Though all tweed Fender amps of the late ’40s and ’50s are lauded and lusted after, the V-front Super might be the most iconic – and elusive. So, when a golden-era combo like this was also the compatriot of a player known for his tone, it’s got to be special.
Aside from their undeniably cool and rare appearance as the only Fenders ever offered with wedge-fronted cabinets (having evolved from the early Dual Professional), early Supers are known to sound astoundingly good when kept in decent condition, and are much more versatile than the brown-sounding electrified suitcase one might expect when plugging in. As such, the model has remained highly desirable for its stellar sound, though the equally stellar collectability makes it difficult for mere players to get their hands on one these days, while also making them a tempting fund-raiser for those who already own them.
Such was the case when acclaimed former Hall & Oates/Bob Dylan guitarist and longtime “Saturday Night Live” bandleader G.E. Smith sold this V-front ’52 Super (along with a bundle of other amps) to a Seattle dealer in 2017. The amp then changed hands again, making it available for a closer look.
Arriving just after the founding of the Fender company, the V-front combo presented a number of innovations that helped put its maker on the radar of professional players. Unveiled in late ’46 or early ’47, the Dual Professional was the first Fender that:
• was housed in a finger-jointed cabinet
• offered easy access to the inside of the chassis through a removable back panel
• was covered in tweed (initially a whiter, more linen-like variety)
• carried a tube chart
• was also the world’s first production guitar amp with two speakers.
The final feature spurred Fender to design the unique “split V” baffle for the combo’s front panels, with two slices of plywood projecting the sound from their respective 10″ Jensen Alnico speakers at angles from each other. The effort made for more-complicated cabinet construction, since the top and bottom panels were shaped to match the wedge.
In the fall of 1947, the short-lived Dual Professional was renamed the Super-Amp, but was otherwise similar, barring the circuit evolution wrought upon all Fenders of the era. Some changes, though, were insignificant. The Dual Professional was born with two eight-pin 6SJ7 pentode preamp tubes plus a 6N7 phase inverter, but not long after the name change to Super, the circuit was reworked to use three eight-pin 6SC7 dual-triodes. Pentode preamps can be microphonic, especially when used in rattling, vibrating guitar amps, and even more so in the larger/early eight-pin formats. So, the change to dual-triodes makes sense from that perspective, but it also introduced two more gain stages to the circuit, which could be used independently for their respective inputs.

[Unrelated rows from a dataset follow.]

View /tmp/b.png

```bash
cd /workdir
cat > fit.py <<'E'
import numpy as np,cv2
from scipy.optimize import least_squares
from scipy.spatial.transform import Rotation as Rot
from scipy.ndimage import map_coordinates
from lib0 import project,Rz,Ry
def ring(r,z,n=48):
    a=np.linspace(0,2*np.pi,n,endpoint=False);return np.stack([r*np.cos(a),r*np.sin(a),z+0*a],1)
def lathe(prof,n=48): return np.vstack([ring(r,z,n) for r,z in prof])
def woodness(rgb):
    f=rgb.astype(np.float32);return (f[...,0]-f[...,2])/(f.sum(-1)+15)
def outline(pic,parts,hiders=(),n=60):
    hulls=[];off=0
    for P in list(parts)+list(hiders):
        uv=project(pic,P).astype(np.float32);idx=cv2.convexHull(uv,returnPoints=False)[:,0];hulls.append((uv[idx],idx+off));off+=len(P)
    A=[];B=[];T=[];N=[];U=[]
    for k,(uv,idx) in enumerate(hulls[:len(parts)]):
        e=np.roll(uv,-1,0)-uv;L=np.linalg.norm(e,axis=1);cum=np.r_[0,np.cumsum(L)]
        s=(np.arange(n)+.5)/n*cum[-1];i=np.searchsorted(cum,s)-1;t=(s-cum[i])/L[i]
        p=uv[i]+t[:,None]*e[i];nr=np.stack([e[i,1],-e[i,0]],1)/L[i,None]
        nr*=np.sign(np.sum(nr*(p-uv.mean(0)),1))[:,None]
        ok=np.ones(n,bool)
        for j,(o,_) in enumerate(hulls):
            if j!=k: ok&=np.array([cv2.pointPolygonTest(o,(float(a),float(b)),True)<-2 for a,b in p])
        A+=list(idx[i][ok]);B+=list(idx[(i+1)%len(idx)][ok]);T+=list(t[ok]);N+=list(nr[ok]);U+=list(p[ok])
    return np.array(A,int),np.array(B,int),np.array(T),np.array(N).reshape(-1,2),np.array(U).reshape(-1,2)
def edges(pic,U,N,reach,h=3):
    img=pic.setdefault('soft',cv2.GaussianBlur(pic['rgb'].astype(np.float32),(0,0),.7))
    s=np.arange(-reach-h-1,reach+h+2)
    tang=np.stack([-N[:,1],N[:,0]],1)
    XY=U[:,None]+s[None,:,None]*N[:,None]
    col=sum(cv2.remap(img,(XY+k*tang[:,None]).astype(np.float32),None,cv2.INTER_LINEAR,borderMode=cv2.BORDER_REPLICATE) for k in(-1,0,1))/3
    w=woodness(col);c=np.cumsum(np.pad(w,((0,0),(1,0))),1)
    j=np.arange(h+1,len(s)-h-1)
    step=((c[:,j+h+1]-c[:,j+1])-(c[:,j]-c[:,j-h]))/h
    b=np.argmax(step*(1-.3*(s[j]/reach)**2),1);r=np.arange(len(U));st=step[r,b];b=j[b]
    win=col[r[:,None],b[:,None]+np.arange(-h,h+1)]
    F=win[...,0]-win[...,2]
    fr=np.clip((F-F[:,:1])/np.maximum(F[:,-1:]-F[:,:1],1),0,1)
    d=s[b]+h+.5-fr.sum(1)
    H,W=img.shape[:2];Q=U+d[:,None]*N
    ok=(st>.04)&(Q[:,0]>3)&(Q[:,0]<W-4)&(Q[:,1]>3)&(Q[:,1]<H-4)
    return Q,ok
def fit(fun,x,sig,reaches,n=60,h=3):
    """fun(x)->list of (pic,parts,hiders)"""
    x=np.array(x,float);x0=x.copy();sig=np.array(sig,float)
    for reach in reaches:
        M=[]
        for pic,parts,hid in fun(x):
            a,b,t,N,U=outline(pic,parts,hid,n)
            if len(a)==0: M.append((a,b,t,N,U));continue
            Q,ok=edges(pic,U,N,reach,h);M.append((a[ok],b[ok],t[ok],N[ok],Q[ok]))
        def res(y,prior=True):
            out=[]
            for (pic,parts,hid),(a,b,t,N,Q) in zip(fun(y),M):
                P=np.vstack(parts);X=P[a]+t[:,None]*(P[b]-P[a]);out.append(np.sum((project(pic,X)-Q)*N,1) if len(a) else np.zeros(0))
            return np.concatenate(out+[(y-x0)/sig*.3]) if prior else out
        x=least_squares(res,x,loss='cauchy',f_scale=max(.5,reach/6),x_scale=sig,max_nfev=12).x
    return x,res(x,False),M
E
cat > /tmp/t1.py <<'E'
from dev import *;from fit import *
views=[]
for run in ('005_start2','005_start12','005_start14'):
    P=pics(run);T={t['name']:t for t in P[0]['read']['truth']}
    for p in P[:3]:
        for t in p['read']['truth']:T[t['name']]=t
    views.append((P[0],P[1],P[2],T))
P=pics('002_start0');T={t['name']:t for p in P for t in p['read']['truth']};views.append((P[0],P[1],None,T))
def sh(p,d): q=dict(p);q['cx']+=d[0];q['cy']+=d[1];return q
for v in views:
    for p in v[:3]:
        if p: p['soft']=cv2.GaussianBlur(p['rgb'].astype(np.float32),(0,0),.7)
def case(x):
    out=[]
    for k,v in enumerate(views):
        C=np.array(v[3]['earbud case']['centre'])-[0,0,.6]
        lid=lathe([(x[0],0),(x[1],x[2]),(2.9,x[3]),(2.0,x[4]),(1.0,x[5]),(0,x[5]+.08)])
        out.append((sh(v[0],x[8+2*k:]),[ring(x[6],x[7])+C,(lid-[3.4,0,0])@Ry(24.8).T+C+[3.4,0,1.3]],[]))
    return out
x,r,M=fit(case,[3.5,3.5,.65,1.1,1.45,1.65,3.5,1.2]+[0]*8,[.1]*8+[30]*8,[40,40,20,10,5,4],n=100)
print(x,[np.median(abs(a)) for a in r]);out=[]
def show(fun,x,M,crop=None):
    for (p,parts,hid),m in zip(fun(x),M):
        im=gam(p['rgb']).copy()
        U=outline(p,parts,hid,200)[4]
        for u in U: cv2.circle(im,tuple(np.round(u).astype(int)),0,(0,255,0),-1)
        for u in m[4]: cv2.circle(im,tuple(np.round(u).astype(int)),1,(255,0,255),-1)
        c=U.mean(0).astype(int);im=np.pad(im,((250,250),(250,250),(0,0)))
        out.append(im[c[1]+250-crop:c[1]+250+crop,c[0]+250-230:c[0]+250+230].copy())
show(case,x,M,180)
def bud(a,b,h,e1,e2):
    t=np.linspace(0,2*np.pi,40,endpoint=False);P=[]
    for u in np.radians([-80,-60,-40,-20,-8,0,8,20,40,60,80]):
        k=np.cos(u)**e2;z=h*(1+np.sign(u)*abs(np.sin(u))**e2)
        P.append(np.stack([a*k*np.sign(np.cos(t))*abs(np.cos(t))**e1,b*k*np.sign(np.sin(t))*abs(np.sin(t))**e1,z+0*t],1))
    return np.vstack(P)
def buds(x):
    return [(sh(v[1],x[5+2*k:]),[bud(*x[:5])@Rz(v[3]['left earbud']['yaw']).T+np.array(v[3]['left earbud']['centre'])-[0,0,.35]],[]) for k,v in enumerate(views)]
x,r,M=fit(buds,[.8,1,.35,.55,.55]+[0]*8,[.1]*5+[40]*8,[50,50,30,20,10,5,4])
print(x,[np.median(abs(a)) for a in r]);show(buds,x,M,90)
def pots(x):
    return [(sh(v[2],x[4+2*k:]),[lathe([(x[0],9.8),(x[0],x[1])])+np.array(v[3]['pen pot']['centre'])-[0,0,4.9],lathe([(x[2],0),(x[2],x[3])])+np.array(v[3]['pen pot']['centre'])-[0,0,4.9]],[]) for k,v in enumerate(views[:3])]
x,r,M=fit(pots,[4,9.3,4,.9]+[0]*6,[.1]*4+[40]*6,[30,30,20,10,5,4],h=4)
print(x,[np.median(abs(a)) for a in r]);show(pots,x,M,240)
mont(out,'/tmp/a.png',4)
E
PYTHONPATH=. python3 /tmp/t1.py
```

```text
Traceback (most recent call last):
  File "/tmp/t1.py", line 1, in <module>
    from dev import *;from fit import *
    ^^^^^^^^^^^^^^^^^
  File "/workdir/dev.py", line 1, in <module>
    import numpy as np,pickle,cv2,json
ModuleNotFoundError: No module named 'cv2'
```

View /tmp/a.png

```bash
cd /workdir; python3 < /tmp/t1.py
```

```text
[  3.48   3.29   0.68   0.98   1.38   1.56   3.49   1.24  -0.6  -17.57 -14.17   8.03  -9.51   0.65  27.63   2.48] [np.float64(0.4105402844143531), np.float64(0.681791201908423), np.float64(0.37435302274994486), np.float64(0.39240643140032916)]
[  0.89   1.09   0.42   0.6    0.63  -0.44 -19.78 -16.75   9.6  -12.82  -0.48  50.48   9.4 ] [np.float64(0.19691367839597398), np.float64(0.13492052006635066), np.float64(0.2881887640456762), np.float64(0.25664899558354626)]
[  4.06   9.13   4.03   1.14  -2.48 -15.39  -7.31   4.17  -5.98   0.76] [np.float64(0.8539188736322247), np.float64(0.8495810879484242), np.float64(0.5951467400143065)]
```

Despite other points of “modernization,” the Super’s circa-’52 circuit remains archaic by today’s standards – or even by the standards of Fender designs to come in just a year or two. One oddity that appears extremely peculiar to those familiar with slightly later circuits is the use of grid-leak bias on the input tubes. To accomplish this, each of the amp’s four individual inputs (two each for Microphone and Instruments, though all are identical inside) run through a .05-microfarad coupling capacitor on their way to the input (the grid) of each of the tube’s two triodes, with a 5-meg resistor coupled between the tube’s grid connection and ground. The cap blocks DC voltage from making its way back to the input jack, while the resistor sets the negative current at the grid, which determines the tube’s bias. It’s a very different setup than the familiar cathode-bias arrangement of almost all notable guitar amps post-’53, and results in a different-sounding preamp that can sometimes be heard as “thick and creamy,” but can also be a little woolly and prone to easier overload.
For all that, though, early Supers can sound surprisingly viable in a range of situations. Rather than the woofy, muddy, midrange slop you might expect from a 70-year-old amp, they can be delightfully crisp, articulate, and laden with character – at least when reined in short of significant distortion. Pushed harder, expect succulent blues and rock-and-roll tones with plenty of compression and a delectable touch sensitivity.
The output stage carries a pair of 6L6G tubes that are cathode-biased, generating only around 25 watts RMS at best. That said, the most legendary of tweed Supers, the narrow-panel 5F4 of the late ’50s, typically put out 28 to 35 watts despite often being tossed into the 45-watt camp in colloquial conversation. So this isn’t an especially “quiet” combo by any means.
Amps this old require regular maintenance to keep them functioning and sounding their best, and both coupling and electrolytic capacitors from this era can be particularly leaky, requiring replacement. As such, new Mallory signal caps and F&T electrolytics have been installed throughout this Super to keep it singing, though the original resistors have been retained in almost all positions other than the power stage. The amp also sports its original transformers. Originally mounted on one of the speakers, the output transformer has been relocated to the back of the chassis, a sensible move alongside the replacement of the original speakers with popular Eminence 10″ Alnico units from the mid ’90s.
In all respects, this ’52 Super remains a prime example of its breed – and one of the most-desirable Fender combos ever created.